Tudo isto vem a propósito de um texto que li – da autoria de um amigo do meu melhor amigo – e que me perturbou, se calhar sem razões para isso, mas ao ler esse texto foi como se me visse ao espelho, quando tinha vinte anos. Foi como se visse como eu fui, um jovem talentoso a começar uma bonita carreira, como eu fui, um jovem seguro de si que achava piada em tomar umas drogas e em dizê-lo ao Mundo sem meias medidas.

O autor dava conta dos prazeres de tomar LSD. Tem uma certo humor macabro, é das poucas drogas que nunca meti, mas isso não vem para o caso. O que vem para o caso é que não meti mas podia ter metido. LSD, Coca, Heroa, ao fim e ao cabo não é tudo farinha do mesmo saco?
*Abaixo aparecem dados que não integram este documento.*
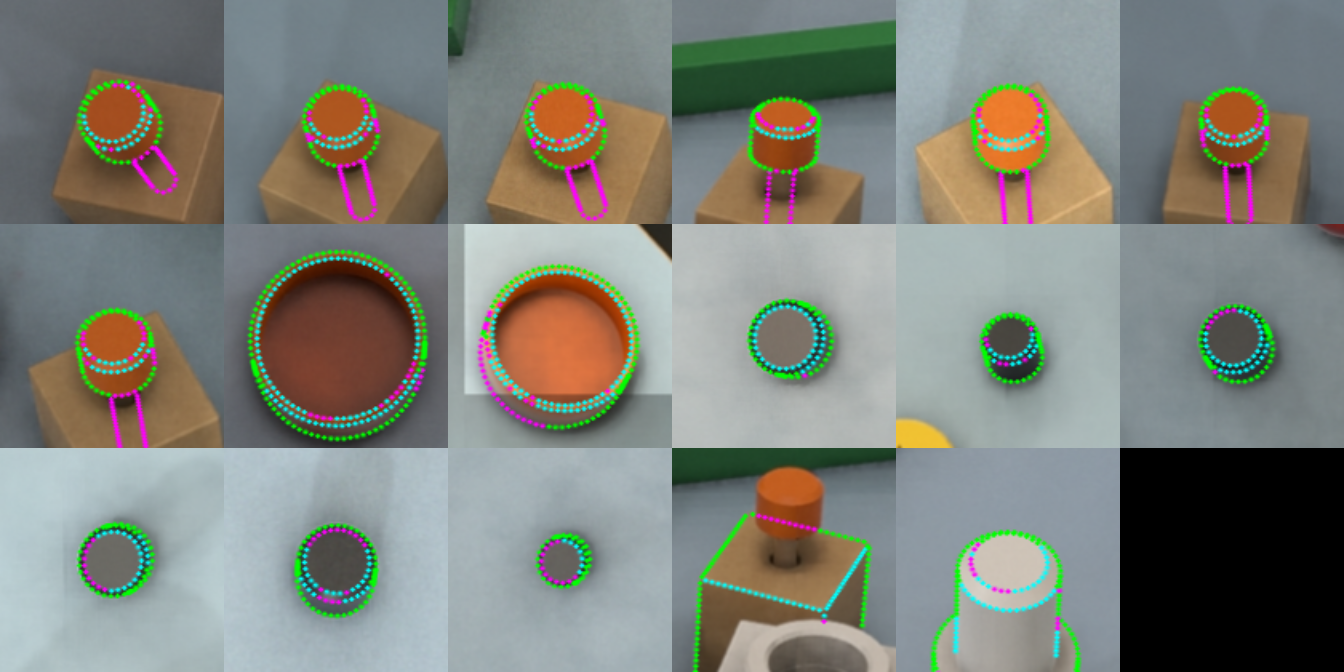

Só lhe quero dizer mais uma coisa. Sei que sou um paternalista do caralho, mas não sou um falso moralista, não acredito em milagres e não sou um hipócrita; bebo os meus copos e fumo as minhas ganzas, nem mais, nem menos. Contudo, heroína não voltou a entrar neste organismo e LSD penso que nunca entrará; nem este tipo imperfeito voltou a ser um dependente, do pó ou seja lá do que for. Como disse, sou um homem livre que ama a Liberdade. E pago o preço que for preciso. Não tenho medo. Se quiserem, viciei-me em ser livre. Assim sendo – meus amigos – se o que desejam é drogarem-se, então, droguem-se.

Estejam é bem cientes dos riscos em que incorrem.